A new company founded by 3 experts in the interactions between light and matter contacts OTOY to offer an ecosystem that would allow you to enjoy and create holographic experiences.
Light Field Lab it is a startup that began its journey last year with the intention of creating monitors capable of projecting objects in three dimensions to the environment without the need to use glasses or fumes. It is co-founded by Ed Ibe, a mechanical engineer who worked at IBM, Jon Karafin, a former special effects firm Digital Domain, and Brendan Bevensee, a particle physicist who once participated in research on the Hadron Collider. They all collaborated previously to design the Lytro Cinema camera, capable of capturing 400 gigabytes per second of recordings with 755 megapixels of definition at 300 frames, so they are familiar with what it means to work in a high-end project.
They are currently working on a monitor that will present to our eyes fields of light that will coincide with those that would occur if that object were really between us and the emission, all through a screen made based on quantum compounds (named for its nanoscopic size) capable of projecting many instances of the same three-dimensional recreation by omnidirectional light rays, thus dedicating the correct pixel to each angle at each moment for the receiver. These rays would come from recordings of light fields, which are carried out with camera compositions intended to capture scenarios in a volumetric way. Jon Karafin says that ” by controlling where the rays converge in space, you can create objects that appear in front of or behind the screen.”

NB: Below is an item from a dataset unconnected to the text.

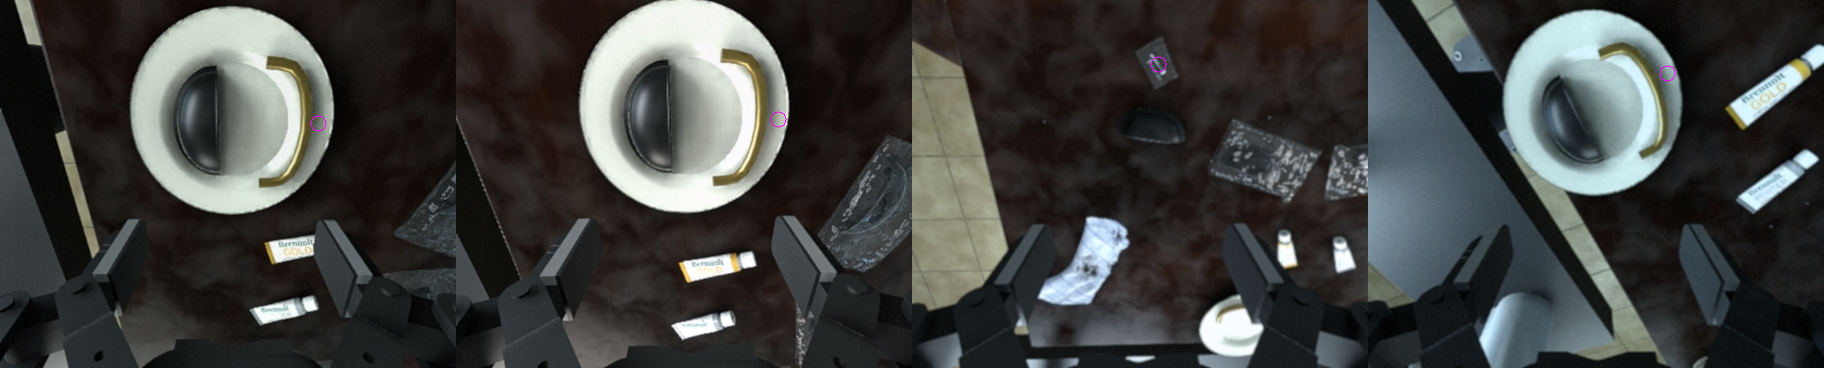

The initial prototypes have a surface of 6×4 inches, with a pixel density of 16K by 10K (although technically our eye will never be able to access all of them at the same time) and are capable of reaching 60 frames. These are designed to cluster, being possible to cover an entire wall of these devices, creating before us full-color objects that would float and we could explore with six degrees of freedom at a glance.
To satisfy the enormous flow of data will require to recreate all of these points of view simultaneously, Light Field Lab has sought the help of OTOY, a company specialized in the rendering of photorealistic images, which also develops technologies such as RNDR, able to optimize the distribution of tasks among different GPUs connected to the cloud, among others. And between the two have set the goal of emulating the Holodeck of Star Trek, in a series of experiences designed to be experienced in rooms full of these screens that have shown key people in the industry and even the son of Gene Roddenberry, creator of the science fiction saga.
All this may sound like a Chinese story, but taking into account the experience of these companies in the field of light, it is possible that we are for the first time before something really qualifies as a hologram.